During the interview before the race I announced my decision to retire and after brunch I explained the thoughts of the past week to my wife. She agreed the on all my points of views with me as she always did and I knew that I really was very lucky.
I put on my overalls and helmet. I put on my gloves and shoes and squashed into the cockpit. There was always a little squeeze since I went off my diet a few months ago. As the cars lined up, I started in pole position, the car next to me bared the bad smell of Nicky Cossack. The silly Yank was glaring at me with his pointy little eyes. I sensed his anger at losing on his home land, and he said some thing which I couldn’t hear over the cheering of the crowd. He put on his helmet and a few seconds later the green light was on and we were off.
I started strong, holding all my bends through the first ten laps. Nicky was right behind me as always and nonconformist, not one to bare a grudge as always. As the race went on Nicky was closing in on me every lap. He was now only a few hundredths of a second behind me. I slowed down a little more than I should have for the next bend and Nicky arrive level with me at the close of the bend. We went head to head for two laps. When we arrived at the perpendicular bend Nicky slowed down to let me in front, he then hit me from the back at a diagonal view with the point of his nose cone, the energy transfer was enough for my body to beat the upholstery like a little red headed step child, and my eyes filled up with tears but I held back just like a little red headed step child. I wasn’t annoyed too much until I realised the car was still spinning on the wet grass.
I started having flash backs to six years ago when my car was spinning and I felt nauseated. The car went head first into the tyres. I couldn’t hear anything but the boo’s and jeers that I expected where meant for Nicky. The pole that was keeping the tyres together, ripped into the side of the car. It pierced into my right leg and nailed me into the cockpit so that I wouldn’t be able to get out, the pain was so full that from waist down my whole body was numb and I experience a very painful headache. I took off my helmet and the first thing I noticed was the whiff of gas rushing into the harbour of my nostrils. The fear of the car blowing made me tug away at my leg trying pitifully to detach it from the pole. The pole did give way but at the expense of half my leg being cut from above the bone. I was screaming with anger, but it was no use, no one would hear me over the sound of the crowds.
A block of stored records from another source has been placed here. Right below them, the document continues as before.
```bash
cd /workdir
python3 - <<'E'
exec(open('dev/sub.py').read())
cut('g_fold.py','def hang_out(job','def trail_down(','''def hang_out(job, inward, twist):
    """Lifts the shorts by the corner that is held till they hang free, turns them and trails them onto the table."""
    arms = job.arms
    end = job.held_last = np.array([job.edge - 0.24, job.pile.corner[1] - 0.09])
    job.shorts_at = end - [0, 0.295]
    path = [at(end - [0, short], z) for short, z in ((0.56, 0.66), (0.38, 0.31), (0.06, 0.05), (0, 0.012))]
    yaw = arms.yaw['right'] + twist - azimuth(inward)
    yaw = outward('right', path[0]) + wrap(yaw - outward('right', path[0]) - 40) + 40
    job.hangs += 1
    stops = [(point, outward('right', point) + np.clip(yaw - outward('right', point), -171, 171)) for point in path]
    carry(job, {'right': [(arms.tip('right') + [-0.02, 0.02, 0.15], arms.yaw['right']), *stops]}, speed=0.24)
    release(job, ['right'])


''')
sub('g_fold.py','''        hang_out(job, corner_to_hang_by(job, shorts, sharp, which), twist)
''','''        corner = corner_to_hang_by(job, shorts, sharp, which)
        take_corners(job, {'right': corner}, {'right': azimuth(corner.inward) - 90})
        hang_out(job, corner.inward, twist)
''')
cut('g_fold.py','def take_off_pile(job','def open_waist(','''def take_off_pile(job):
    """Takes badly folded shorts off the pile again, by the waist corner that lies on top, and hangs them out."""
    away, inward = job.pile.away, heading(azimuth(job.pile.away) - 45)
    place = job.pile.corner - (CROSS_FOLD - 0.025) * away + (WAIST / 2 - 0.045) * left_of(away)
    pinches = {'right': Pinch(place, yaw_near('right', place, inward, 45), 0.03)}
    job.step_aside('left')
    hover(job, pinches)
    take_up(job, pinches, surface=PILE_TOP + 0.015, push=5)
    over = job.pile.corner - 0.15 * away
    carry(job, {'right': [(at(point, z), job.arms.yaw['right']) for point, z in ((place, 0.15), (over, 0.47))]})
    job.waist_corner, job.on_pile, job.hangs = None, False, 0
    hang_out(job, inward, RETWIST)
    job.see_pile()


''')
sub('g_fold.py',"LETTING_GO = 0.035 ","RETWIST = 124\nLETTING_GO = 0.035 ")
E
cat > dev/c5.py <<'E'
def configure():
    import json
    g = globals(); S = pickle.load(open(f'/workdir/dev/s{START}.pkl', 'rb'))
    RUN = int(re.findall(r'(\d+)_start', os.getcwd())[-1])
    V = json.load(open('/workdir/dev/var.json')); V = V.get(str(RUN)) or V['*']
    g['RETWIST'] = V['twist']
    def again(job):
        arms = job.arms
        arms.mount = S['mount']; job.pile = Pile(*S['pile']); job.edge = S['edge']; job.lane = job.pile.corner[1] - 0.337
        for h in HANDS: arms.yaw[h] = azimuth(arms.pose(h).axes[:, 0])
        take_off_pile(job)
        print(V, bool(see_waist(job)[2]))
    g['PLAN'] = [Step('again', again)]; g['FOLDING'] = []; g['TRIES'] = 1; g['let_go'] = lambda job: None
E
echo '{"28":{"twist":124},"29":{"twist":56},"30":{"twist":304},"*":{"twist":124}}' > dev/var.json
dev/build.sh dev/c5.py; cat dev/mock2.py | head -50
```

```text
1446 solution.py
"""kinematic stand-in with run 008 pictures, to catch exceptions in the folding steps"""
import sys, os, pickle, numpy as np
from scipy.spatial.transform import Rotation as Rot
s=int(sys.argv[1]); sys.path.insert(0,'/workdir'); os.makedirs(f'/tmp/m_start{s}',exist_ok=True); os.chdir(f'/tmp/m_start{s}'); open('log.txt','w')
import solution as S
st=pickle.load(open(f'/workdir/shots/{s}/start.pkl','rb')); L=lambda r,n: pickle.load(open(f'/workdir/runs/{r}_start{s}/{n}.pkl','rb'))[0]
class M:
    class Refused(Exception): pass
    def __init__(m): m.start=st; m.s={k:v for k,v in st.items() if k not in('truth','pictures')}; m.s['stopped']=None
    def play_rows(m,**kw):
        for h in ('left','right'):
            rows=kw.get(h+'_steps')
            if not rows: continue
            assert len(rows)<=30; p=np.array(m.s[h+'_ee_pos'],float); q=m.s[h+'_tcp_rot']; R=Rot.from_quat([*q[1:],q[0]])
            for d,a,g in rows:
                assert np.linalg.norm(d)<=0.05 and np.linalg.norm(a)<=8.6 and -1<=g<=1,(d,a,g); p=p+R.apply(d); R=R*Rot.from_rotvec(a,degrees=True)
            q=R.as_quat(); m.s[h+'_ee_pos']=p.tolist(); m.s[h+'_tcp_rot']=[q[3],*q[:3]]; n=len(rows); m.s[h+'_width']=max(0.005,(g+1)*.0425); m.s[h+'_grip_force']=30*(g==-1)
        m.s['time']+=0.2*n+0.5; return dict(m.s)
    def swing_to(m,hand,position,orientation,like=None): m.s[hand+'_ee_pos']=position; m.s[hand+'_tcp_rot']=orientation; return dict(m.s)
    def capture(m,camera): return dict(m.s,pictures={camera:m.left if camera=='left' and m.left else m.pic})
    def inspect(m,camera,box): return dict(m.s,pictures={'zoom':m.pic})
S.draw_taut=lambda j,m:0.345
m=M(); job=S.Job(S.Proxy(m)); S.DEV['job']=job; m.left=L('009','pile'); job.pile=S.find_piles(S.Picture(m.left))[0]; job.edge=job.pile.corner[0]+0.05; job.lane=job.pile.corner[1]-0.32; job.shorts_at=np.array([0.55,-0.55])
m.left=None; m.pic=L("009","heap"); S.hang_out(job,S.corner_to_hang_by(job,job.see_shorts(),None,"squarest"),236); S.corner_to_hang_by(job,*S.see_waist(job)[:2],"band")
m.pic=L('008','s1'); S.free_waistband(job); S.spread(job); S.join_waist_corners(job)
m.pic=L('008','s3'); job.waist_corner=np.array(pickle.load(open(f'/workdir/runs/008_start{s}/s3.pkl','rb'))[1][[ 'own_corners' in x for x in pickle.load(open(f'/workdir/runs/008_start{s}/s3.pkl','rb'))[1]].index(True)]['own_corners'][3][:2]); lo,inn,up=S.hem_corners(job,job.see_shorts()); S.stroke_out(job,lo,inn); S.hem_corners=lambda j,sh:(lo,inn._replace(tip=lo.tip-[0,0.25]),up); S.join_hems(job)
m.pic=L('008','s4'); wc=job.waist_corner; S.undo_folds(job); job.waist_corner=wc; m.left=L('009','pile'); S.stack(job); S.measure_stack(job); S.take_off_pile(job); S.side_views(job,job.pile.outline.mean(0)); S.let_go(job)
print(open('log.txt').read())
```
The blood had now filled the cockpit and I passed out my head went strait into the steering wheel but the comfortable handle had been knocked off during the crash and the black peace of metal made horrific contact with my cheek and strident all the way through my mouth. It grazed my tongue. My head rocked forward leaving my mouth open, trickling with buckets of blood. The rescue team arrived, they decided not to move me until I was transported to the closest hospital. The wing was removed as well as the half of the nose cone that was still attached to the car. The smell of the gas that I earlier noticed finally paid off when I and two members of the paramedics where blasted over the boundary tyres. The paramedics accumulated no specific injuries. My whole face was burnt. Because my mouth was left open, inside it was also burnt. The surface of my body was burnt to the bone. My legs where also burnt, however my right leg was torched from halfway down the thigh and onwards from the depths of the muscle and bone. In the hospital the doctors discovered that my all flesh on my body had been burnt. They explained to my wife that I was lucky to have died, because of a shortage of blood and not because of multiple burn wounds. That was the only little bit of salvation that was left for her.